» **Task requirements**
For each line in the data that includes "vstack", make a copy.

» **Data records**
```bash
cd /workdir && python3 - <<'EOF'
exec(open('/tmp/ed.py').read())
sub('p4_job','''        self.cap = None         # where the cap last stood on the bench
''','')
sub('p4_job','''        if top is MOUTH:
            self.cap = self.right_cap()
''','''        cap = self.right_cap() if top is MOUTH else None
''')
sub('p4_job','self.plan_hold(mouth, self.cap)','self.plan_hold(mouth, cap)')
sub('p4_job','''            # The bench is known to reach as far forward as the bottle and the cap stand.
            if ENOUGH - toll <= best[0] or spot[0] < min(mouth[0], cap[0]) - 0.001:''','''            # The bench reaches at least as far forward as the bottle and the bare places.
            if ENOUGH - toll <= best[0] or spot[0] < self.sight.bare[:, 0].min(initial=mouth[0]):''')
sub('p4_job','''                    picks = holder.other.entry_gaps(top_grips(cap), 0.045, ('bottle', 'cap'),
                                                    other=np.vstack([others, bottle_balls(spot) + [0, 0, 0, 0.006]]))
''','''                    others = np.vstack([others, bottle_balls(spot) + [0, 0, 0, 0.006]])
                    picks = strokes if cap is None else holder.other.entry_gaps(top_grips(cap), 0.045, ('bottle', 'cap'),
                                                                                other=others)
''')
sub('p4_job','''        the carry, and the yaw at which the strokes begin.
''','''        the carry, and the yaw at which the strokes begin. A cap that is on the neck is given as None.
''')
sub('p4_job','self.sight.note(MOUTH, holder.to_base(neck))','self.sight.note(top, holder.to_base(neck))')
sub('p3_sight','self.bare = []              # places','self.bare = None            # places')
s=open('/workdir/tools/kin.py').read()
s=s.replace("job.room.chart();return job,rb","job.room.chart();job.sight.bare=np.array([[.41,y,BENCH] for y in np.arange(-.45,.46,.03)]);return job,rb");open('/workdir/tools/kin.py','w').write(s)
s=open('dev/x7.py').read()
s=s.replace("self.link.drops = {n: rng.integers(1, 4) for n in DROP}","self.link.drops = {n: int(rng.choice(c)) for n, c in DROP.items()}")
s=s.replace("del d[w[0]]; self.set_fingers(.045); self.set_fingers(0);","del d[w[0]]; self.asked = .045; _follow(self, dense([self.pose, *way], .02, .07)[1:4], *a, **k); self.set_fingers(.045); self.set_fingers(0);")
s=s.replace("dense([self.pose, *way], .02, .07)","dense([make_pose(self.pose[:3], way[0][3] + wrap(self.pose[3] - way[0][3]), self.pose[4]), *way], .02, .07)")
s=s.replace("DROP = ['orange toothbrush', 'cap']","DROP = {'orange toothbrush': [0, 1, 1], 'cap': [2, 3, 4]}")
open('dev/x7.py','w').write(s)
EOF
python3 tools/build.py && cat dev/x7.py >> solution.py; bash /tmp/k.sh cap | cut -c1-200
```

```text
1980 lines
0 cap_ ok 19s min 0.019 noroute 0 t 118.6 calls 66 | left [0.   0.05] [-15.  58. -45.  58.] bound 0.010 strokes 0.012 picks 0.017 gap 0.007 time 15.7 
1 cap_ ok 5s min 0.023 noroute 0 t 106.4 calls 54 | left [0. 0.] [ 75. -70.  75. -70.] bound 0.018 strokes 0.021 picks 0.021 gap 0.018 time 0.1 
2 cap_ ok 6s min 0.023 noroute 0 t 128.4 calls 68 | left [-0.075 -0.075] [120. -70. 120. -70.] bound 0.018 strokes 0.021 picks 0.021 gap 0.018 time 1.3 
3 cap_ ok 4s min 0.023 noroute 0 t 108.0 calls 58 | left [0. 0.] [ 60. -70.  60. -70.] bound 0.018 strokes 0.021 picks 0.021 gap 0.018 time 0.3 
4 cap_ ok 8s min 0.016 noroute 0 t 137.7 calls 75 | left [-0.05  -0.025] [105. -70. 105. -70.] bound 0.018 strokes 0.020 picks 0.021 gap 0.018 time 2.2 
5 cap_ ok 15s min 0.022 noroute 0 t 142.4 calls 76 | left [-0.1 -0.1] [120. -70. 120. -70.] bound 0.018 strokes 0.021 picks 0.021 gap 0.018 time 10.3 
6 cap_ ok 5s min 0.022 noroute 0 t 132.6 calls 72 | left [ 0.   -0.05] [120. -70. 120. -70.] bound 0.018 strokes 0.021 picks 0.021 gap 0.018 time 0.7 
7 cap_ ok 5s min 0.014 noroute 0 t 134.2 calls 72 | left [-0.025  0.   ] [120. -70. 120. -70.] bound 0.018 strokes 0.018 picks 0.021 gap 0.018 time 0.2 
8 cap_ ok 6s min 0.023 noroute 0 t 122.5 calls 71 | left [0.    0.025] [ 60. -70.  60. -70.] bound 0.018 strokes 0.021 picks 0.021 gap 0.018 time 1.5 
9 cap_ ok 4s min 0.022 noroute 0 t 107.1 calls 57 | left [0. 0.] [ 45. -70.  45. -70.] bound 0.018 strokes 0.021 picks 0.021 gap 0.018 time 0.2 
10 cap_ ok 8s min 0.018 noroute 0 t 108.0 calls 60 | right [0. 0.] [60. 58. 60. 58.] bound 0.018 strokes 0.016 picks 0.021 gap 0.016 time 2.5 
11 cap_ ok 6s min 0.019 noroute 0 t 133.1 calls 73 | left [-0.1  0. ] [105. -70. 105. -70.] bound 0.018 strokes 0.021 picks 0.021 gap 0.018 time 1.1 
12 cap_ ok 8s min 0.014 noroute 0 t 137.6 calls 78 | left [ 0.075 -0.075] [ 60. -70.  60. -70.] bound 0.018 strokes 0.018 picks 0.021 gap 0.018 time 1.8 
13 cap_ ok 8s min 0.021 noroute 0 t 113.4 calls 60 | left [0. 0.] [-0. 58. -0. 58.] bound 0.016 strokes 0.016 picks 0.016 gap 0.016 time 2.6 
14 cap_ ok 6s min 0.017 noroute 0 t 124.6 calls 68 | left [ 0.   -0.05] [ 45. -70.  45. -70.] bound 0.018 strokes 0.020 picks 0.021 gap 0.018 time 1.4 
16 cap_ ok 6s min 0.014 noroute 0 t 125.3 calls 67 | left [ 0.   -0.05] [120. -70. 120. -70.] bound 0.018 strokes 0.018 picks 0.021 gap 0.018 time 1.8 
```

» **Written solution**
                                                    other=np.vstack([others, bottle_balls(spot) + [0, 0, 0, 0.006]]))
''','''                    others = np.vstack([others, bottle_balls(spot) + [0, 0, 0, 0.006]])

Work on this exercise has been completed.